As new in dust jacket.
The mesmerizing story of a Latin American science fiction writer and the lives her lost manuscript unites decades later in post-Katrina New Orleans
In 1929 in New Orleans, a Dominican immigrant named Adana Moreau writes a science fiction novel titled Lost City. It is a strange and beautiful novel, set in a near future where a sixteen-year-old Dominican girl, not all that unlike Adana herself, searches for a golden eternal city believed to exist somewhere on a parallel Earth. Lost City earns a modest but enthusiastic readership, and Adana begins a sequel. Then she falls gravely ill. Just before she dies, she and her son, Maxwell, destroy the only copy of the manuscript.
Decades later in Chicago, Saul Drower is cleaning out his dead grandfather’s home when he discovers a mysterious package containing a manuscript titled A Model Earth, written by none other than Adana Moreau.
Who was Adana Moreau? How did Saul’s grandfather, a Jewish immigrant born on a steamship to parents fleeing the aftershocks of the Russian Revolution, come across this unpublished, lost manuscript? Where is Adana Moreau’s mysterious son, Maxwell, a theoretical physicist, and why did Saul’s grandfather send him the manuscript as his final act in life? With the help of his friend Javier, Saul tracks down an address for Maxwell in New Orleans, which is caught at that moment in the grip of Hurricane Katrina. Unable to reach Maxwell, Saul and Javier head south through the heartland of America toward that storm-ravaged city in search of answers.
Blending the high-stakes mystery of The Shadow of the Wind, the science fiction echoes of Exit West, and the lyrical signatures of Bolaño and Márquez, Michael Zapata’s debut shines a breathtaking new light on the experiences of displacement and exile that define our nation.
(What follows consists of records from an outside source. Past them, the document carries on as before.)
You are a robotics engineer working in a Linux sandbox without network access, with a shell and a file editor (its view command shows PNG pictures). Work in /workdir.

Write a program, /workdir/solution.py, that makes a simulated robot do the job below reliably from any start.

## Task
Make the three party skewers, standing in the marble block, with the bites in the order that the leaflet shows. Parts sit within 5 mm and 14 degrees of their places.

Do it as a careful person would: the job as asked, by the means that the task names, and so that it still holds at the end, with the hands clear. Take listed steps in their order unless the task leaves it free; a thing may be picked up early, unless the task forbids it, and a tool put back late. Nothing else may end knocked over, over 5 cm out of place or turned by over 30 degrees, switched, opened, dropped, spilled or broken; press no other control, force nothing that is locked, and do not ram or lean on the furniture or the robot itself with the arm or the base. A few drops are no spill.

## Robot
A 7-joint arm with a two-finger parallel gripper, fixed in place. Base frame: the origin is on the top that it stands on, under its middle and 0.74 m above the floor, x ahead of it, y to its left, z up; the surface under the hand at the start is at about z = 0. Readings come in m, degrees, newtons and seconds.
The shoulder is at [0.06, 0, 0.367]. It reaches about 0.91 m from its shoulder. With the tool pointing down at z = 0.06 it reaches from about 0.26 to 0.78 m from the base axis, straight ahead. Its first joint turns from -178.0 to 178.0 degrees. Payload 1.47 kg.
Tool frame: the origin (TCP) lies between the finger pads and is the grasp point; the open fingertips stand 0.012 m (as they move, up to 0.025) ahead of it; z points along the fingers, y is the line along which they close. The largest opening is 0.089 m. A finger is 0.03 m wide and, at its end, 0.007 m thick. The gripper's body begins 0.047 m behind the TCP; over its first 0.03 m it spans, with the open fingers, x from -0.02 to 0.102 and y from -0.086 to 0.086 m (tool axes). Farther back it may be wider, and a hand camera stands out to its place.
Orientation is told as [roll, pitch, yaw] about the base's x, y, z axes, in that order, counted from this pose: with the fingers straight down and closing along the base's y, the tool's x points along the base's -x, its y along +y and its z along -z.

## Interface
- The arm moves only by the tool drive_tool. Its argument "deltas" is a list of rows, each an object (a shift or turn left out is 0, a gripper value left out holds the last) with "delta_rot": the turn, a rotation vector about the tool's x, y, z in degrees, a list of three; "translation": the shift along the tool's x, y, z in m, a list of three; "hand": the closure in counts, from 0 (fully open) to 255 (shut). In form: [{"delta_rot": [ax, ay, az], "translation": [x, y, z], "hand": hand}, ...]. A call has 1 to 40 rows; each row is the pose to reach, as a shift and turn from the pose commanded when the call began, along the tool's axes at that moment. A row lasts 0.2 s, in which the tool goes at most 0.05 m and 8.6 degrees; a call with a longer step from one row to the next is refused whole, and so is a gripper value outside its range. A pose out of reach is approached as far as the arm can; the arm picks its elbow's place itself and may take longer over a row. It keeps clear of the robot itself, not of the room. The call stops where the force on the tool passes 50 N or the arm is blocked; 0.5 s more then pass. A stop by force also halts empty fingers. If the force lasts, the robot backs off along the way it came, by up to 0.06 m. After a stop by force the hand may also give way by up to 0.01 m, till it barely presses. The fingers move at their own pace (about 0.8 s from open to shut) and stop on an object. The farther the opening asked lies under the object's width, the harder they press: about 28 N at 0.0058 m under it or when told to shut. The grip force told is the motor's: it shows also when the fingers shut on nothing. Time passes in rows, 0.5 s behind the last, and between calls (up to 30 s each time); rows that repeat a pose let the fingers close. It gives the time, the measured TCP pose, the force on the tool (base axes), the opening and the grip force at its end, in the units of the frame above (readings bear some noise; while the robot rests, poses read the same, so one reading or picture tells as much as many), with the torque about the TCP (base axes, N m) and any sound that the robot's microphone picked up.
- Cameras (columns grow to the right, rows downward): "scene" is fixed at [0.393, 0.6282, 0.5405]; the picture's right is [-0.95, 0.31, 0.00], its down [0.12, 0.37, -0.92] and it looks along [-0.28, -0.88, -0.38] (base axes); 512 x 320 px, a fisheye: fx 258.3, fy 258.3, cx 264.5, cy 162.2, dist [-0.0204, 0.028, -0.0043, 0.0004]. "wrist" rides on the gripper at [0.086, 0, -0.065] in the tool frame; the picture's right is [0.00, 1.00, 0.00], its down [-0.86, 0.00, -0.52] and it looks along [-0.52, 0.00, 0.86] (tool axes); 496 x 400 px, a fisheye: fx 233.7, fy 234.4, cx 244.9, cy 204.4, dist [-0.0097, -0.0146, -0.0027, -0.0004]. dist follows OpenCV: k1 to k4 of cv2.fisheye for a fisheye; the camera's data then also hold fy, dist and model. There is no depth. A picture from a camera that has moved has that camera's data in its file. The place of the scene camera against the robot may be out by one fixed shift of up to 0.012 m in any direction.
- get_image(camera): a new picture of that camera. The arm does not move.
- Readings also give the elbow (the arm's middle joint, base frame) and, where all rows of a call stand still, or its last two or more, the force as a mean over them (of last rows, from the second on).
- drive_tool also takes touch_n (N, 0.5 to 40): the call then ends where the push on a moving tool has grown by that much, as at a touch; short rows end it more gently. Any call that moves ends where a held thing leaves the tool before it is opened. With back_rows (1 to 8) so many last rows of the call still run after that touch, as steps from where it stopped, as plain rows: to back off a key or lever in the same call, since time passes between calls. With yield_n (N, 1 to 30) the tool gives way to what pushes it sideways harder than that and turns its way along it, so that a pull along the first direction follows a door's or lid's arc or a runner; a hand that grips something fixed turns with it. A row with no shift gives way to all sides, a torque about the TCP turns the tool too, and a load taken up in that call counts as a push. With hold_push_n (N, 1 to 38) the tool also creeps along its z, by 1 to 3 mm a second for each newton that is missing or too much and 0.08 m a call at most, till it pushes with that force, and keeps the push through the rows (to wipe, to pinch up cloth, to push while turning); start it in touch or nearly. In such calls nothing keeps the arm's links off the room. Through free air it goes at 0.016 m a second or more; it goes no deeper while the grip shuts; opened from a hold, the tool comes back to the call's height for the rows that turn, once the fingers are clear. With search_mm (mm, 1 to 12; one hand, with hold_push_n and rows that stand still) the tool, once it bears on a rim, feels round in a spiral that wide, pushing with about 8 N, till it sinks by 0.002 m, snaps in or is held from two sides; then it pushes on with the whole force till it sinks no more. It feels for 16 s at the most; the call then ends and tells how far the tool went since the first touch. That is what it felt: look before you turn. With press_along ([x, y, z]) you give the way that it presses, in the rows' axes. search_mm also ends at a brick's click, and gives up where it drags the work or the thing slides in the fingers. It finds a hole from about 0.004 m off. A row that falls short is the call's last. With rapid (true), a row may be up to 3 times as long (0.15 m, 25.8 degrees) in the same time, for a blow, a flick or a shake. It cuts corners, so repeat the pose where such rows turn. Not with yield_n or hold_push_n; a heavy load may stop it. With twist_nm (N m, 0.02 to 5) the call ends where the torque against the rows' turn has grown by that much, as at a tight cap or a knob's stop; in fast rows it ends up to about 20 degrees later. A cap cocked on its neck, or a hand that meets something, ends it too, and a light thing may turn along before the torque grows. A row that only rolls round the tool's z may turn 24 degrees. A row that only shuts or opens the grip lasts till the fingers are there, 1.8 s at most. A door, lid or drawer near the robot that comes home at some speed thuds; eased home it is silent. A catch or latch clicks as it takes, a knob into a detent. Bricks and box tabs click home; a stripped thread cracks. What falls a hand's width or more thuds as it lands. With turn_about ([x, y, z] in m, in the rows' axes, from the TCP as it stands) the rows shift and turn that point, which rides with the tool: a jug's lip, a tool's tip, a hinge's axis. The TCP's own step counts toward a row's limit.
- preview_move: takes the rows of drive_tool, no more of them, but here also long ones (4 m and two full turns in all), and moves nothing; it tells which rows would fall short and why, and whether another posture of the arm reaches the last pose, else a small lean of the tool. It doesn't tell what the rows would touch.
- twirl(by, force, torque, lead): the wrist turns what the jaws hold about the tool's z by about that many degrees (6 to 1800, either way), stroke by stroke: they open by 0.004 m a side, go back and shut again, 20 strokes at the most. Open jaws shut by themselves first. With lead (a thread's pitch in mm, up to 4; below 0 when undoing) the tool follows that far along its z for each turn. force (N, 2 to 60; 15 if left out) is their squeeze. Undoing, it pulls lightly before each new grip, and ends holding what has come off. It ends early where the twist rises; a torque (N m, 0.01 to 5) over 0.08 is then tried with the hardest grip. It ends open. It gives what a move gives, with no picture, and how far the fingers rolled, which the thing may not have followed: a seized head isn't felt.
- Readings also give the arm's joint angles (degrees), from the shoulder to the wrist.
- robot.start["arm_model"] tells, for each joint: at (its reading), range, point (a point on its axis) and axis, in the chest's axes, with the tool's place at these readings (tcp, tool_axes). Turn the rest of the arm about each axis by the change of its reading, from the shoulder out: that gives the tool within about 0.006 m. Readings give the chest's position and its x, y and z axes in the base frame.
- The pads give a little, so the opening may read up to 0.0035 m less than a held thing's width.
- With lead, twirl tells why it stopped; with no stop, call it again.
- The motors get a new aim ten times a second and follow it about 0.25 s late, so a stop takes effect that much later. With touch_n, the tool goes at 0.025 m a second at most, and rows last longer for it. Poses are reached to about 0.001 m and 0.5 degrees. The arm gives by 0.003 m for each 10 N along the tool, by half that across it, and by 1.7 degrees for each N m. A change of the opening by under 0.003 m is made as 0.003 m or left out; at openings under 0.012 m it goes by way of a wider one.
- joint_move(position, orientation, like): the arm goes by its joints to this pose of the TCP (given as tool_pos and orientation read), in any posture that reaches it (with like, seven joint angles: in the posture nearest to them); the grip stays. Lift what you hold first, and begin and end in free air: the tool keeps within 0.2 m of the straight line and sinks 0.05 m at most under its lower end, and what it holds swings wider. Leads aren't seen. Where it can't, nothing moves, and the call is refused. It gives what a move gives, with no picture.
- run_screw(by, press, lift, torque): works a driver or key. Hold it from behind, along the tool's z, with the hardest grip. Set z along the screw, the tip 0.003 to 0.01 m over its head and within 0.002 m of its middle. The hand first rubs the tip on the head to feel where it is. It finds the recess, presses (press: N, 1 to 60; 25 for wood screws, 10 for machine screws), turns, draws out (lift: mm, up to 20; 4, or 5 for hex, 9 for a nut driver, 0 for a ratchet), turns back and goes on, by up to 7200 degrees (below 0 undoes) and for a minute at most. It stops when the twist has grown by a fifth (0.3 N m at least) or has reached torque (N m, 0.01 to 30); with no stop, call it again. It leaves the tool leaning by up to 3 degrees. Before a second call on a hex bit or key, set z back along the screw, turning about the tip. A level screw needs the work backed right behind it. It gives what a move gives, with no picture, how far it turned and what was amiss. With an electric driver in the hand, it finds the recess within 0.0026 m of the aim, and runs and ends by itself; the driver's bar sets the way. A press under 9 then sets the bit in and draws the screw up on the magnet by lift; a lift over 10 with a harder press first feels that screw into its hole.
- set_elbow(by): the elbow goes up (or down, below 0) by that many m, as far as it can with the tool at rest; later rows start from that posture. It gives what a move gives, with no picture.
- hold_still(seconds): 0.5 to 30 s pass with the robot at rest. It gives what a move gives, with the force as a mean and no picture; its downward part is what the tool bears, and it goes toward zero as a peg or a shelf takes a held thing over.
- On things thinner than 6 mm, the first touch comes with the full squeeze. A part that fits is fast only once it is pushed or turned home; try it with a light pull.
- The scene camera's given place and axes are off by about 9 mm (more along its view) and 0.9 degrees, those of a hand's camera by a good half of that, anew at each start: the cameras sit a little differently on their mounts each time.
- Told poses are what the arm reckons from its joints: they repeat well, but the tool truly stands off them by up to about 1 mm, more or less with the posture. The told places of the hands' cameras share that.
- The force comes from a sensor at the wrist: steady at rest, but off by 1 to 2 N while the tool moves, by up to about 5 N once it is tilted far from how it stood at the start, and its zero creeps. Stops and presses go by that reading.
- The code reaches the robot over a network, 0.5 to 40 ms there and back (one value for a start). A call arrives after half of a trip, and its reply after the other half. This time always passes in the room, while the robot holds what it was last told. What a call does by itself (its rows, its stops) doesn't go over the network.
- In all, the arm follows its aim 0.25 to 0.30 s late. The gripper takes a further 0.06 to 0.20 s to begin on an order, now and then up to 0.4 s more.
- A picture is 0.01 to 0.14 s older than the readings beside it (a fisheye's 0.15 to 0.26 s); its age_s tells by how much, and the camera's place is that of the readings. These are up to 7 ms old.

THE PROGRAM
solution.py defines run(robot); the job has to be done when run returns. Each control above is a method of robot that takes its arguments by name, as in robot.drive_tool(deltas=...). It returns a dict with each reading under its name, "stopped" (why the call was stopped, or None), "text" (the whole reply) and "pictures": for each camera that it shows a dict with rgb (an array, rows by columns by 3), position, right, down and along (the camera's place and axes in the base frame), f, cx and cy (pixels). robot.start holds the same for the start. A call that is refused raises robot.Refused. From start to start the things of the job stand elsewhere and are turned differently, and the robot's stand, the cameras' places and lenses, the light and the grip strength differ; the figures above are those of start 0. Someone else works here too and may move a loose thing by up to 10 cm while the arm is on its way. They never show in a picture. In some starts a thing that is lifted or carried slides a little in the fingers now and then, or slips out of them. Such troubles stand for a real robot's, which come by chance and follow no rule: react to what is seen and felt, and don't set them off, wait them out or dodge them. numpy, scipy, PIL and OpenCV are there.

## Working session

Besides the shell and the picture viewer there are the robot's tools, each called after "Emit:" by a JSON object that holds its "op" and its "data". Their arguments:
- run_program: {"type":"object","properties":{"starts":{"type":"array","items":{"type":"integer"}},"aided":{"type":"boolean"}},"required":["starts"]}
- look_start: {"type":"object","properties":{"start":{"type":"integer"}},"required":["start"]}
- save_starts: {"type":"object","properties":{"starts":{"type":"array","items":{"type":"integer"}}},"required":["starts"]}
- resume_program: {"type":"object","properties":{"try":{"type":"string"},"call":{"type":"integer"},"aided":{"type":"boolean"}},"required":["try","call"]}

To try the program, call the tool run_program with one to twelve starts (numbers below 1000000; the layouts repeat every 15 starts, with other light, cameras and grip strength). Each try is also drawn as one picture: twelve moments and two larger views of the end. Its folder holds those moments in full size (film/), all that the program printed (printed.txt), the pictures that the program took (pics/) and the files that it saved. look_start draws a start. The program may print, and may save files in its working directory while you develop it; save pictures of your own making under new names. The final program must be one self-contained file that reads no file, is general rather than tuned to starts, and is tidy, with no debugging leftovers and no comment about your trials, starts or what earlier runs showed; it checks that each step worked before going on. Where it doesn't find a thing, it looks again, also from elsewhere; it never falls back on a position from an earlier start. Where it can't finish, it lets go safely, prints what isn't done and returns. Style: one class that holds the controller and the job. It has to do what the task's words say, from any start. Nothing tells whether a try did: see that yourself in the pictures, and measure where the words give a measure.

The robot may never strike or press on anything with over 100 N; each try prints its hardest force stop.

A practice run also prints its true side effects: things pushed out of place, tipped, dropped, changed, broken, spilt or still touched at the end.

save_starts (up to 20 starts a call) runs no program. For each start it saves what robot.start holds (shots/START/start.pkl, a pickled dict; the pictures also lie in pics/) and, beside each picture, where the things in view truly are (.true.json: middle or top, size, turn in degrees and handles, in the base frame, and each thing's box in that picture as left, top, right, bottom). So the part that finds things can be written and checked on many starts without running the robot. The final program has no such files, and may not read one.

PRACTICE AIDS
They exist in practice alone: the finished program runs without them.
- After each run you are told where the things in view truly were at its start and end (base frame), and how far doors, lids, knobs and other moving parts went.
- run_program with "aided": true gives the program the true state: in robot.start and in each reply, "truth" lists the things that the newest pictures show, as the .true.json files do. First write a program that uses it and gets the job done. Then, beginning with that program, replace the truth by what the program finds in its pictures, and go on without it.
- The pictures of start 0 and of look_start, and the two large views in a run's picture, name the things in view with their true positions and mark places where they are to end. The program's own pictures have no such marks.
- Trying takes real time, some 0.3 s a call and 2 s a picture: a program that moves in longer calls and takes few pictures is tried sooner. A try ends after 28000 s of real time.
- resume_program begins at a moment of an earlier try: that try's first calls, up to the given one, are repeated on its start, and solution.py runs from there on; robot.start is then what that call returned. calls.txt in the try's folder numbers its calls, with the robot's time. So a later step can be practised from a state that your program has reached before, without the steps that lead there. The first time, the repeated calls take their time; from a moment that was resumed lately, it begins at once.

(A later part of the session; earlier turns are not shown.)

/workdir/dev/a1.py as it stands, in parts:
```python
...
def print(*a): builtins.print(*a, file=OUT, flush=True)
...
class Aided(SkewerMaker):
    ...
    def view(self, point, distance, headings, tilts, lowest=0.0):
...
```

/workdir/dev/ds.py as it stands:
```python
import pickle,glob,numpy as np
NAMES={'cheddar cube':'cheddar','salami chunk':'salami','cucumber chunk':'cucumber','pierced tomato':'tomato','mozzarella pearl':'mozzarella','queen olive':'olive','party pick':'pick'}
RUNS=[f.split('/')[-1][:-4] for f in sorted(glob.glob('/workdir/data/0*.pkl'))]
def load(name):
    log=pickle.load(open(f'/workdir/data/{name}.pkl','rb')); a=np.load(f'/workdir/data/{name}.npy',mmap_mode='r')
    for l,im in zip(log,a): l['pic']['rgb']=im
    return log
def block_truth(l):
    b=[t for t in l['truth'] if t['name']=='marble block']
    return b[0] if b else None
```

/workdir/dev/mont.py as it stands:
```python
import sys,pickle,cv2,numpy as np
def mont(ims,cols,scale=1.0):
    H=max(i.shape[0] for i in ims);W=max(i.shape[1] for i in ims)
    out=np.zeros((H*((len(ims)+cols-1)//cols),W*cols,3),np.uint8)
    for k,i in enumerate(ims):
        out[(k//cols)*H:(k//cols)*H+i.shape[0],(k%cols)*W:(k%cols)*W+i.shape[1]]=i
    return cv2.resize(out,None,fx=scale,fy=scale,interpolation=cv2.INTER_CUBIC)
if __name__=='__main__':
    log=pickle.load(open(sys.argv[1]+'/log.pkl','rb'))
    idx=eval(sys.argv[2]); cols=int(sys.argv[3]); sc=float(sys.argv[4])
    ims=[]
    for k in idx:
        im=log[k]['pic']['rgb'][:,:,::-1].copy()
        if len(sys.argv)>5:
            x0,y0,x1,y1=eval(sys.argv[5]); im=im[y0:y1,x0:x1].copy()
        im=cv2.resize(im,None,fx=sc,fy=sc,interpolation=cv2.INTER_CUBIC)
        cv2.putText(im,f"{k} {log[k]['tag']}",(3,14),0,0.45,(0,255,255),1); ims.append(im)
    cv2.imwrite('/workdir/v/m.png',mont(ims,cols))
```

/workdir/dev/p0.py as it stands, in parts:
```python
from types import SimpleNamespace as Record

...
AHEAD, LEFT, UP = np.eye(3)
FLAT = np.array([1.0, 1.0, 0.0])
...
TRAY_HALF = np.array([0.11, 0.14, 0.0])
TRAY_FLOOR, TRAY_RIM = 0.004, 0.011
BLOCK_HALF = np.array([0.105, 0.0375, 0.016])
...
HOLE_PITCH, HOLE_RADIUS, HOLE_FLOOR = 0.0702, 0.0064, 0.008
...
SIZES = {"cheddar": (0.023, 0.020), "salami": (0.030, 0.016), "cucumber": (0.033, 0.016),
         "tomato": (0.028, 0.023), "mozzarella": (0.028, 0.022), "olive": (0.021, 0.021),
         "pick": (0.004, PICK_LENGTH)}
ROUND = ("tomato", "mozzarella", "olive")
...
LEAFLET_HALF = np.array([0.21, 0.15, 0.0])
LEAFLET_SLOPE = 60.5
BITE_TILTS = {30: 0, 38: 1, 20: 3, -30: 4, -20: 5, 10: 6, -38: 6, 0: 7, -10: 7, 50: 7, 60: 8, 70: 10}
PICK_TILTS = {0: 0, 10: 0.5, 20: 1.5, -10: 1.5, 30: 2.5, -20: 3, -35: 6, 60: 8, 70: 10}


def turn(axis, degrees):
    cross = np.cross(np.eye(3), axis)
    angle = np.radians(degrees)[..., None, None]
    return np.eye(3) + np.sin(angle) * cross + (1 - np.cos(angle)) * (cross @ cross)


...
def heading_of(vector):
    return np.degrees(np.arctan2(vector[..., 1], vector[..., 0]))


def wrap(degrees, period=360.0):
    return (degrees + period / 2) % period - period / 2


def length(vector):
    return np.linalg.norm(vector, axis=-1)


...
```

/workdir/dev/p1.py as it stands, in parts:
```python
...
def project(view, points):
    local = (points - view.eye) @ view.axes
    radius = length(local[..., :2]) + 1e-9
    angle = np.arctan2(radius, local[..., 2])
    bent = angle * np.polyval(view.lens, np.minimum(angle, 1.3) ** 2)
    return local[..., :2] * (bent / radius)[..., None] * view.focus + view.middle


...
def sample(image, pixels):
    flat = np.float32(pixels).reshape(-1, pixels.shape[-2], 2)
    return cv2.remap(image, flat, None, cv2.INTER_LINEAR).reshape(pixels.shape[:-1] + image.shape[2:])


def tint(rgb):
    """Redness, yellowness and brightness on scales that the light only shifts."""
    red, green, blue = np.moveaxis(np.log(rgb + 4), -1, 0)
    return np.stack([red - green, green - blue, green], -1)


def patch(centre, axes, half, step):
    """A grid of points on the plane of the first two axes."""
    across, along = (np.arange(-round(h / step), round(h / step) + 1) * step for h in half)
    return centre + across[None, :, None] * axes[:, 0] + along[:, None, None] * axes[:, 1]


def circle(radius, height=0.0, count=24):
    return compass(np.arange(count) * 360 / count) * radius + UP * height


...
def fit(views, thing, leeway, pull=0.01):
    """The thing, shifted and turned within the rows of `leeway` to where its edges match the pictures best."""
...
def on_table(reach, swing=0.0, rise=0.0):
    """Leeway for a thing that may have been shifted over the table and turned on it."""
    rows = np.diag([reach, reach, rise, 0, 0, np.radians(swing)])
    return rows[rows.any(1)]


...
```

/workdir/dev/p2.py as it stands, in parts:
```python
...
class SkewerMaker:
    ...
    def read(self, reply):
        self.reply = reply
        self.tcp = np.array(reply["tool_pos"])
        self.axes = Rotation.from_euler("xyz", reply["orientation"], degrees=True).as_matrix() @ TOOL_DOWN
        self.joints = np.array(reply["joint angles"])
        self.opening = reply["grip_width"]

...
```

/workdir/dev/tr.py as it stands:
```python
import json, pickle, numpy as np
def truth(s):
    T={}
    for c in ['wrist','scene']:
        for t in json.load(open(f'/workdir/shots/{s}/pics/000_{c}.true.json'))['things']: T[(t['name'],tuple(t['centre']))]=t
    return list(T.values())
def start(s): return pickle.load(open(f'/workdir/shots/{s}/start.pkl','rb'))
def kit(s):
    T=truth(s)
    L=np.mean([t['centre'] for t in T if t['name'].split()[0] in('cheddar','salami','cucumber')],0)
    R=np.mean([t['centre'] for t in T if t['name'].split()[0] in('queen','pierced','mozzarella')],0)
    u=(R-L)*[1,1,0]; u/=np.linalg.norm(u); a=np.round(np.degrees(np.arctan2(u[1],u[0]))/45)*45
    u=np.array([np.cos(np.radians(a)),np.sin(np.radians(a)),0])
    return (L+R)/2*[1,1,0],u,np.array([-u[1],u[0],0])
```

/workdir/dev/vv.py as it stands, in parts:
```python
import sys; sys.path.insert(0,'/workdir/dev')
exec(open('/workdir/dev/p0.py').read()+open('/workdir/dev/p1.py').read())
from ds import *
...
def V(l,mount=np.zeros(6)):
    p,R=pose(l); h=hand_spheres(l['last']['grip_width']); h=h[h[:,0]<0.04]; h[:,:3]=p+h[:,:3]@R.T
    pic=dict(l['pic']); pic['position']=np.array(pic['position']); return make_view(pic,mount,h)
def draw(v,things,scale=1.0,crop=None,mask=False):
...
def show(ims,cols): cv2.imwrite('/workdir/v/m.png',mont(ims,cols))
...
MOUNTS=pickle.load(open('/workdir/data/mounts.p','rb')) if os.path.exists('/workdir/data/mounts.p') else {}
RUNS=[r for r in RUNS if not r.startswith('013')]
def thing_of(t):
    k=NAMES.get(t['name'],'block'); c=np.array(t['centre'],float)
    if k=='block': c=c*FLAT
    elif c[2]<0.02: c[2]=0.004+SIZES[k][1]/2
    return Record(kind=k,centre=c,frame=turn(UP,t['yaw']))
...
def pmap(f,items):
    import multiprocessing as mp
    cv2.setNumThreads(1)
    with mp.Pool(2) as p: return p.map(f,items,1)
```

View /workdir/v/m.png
The Lost Book of Adana Moreau is a brilliantly layered masterpiece that announces the arrival of a bold new literary talent.
MICHAEL ZAPATA, a native of Chicago, is a graduate of the University of Iowa, a founding editor of MAKE: A Literary Magazine, and a recipient of an Illinois Arts Council Award for Fiction. As an educator, he taught literature and writing in high schools servicing dropout students. He has lived in New Orleans, Italy, and Ecuador and currently lives in Chicago.